Since I document tech that involves machine learning and natural language processing, I’ve been meaning for a while to take Coursera’s Machine Learning course. And I have a bit of bandwidth at work now, so that’s what I’m doing.
It’s great! I’ll admit, I was doubtful if I’d understand anything since (shameful secret!) I never took calculus in high school; I opted for AP stats instead. At the time I was totally focused on studying classical music – it never occurred to me I might wish one day I had.
Fortunately, the instructor is really, really good at going slow and reassuringly pointing out when we don’t actually have to understand the calculus or stats he’s talking about. He’s also really good a giving us an intuitive understanding of the purpose of a formula. So, while I don’t understand how to calculate a partial derivative for gradient descent, I do understand how taking the tangent of a curve gets us to take a step in the direction of steepest descent.
It also helps to have a spouse with a PhD in math; when the instructor mentioned the “line search” strategy for choosing step size but didn’t go into details, my husband sketched out a 2-D representation that made intuitive sense to me.

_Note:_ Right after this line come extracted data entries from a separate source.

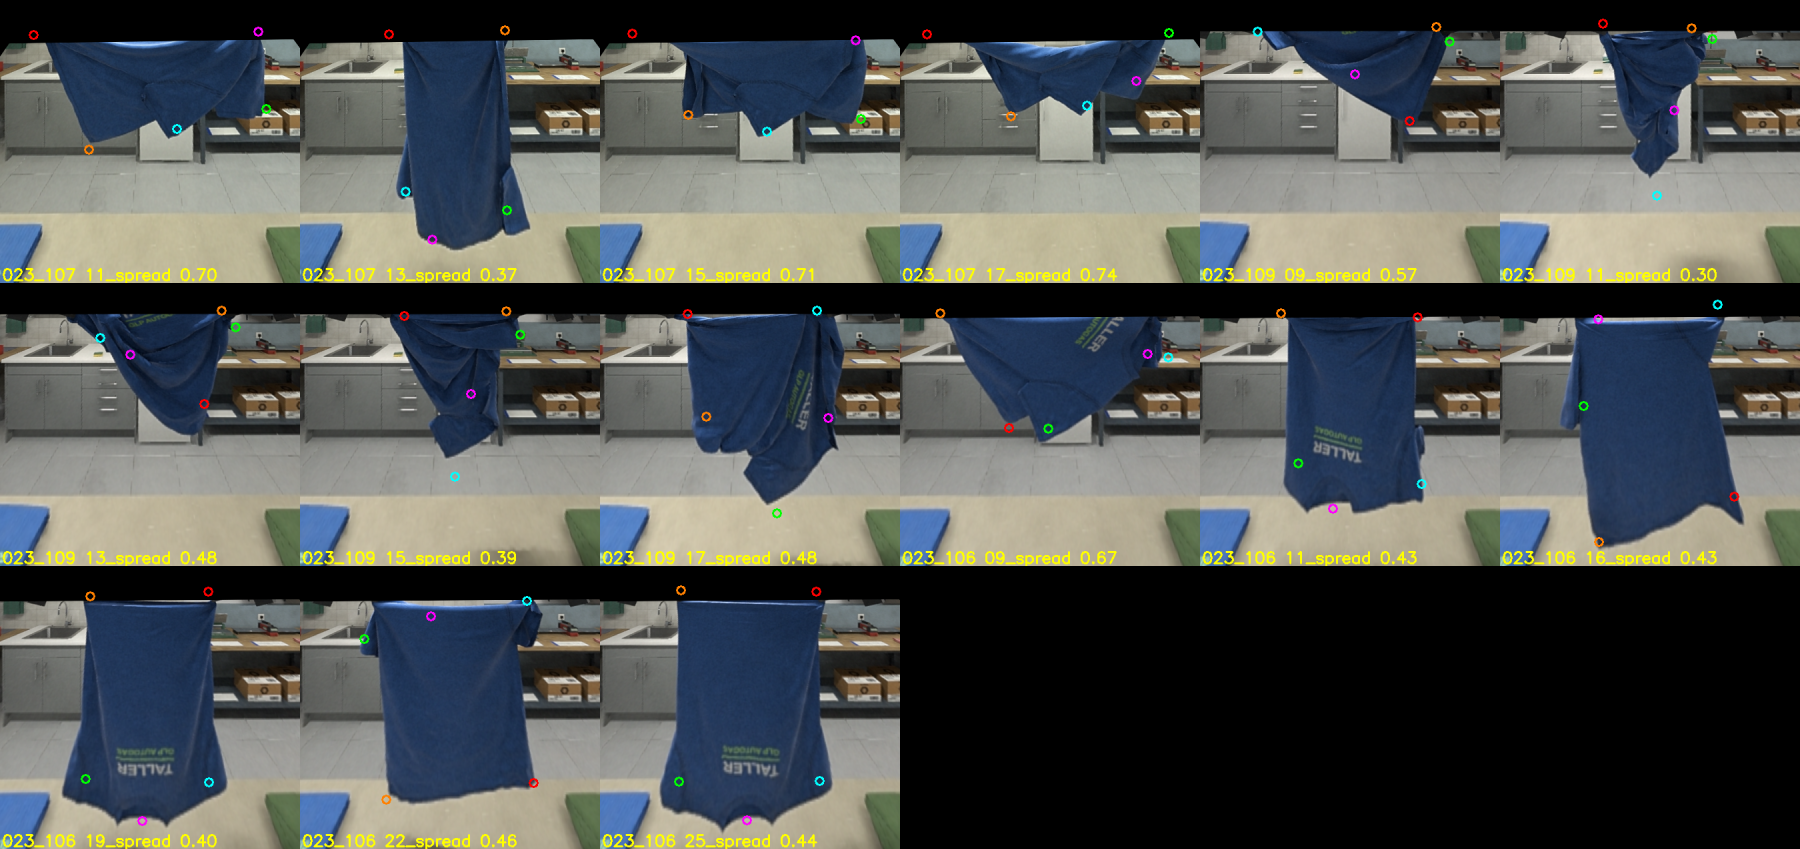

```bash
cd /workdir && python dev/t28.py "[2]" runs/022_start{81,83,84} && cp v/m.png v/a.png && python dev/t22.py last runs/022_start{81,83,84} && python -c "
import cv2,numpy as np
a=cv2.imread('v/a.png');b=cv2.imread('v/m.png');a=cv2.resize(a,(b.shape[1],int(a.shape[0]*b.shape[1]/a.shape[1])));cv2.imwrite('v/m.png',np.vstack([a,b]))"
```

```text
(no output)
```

I thought doing the homework would force me to understand the calculus/stats the teacher said we didn’t need to understand…but it turns out that’s not the case. Instead, so far it’s more about learning the ins and outs of matrix math and of Octave, the programming language we’re using. I’ll admit, I’d be pretty lost without StackOverflow and the course wiki. That said, when I see students posting the same questions I had, it reassures me that I’m on the right track.
This course got me thinking about how being totally unintimidated and getting by with “sorta understanding” is a valuable tech writer skill. Back in my student days, I wanted to master everything from the get-go. But teaching myself coding and learning about technology on the job taught me to grab at the overview first, and fill in the confusing bits as I go. It’s like my ability to read a book or a bunch of online info really quickly and connect the big-picture points first (something my engineering-trained spouse would never do). That’s not an approach that works for every field, but it sure works for a tech writer!
Another thing this course got me thinking about was how I love to learn. Again, back in my student days, there was so much to learn that I easily prioritized my strengths over less interesting material. Sure, math was OK, but there were plenty of more compelling subjects to study. But as adults, we have less chance to learn new stuff (again, another reason I like being a tech writer – I get to study!), and I find myself revisiting math with fresh appreciation. Maybe math is not my main talent, but who cares? I’m learning, and I love how my brain feels when that happens.
In the end, I did the homework and implemented gradient descent for linear regression and for logistic regression in Octave (with much online help). After that, I mostly audited the course and took notes. Some highlights I took away (probably I’ve mis-stated a bunch of stuff; I’d have to rewatch the videos to get it exactly right):
- Neural networks let you compute truth tables for logic operations like AND, OR, XNOR, bv varying the weights (thetas) of your inputs and then running the sigmoid function on the sum of the weighted inputs. In each hidden layer, you learn a new theta through forward propagation, i.e. through reapplying the sigmoid function(???)
- Support vector machines are similar to logistic regression, with the addition of kernels (landmarks to which you measure the similarity, or distance, of your examples). In cost optimization, you compute the ‘vector inner product’ (just a Pythagorean measure of length) between theta and training example, and try to maximize that distance, p, in order to get large margins between the examples and the decision boundary
- Unsupervised learning using k-means clustering was conceptually a lot simpler than I expected. You randomly initialize some k number of cluster (c) centroids (mu) from your training set, compute the distances of the training points to the centroids, and classify them into clusters based on how far they are. Then you take the means of the distances in each cluster, place the centroids at those means, and recalculate the distances in order to come up with new clusters, then retake the means..etc.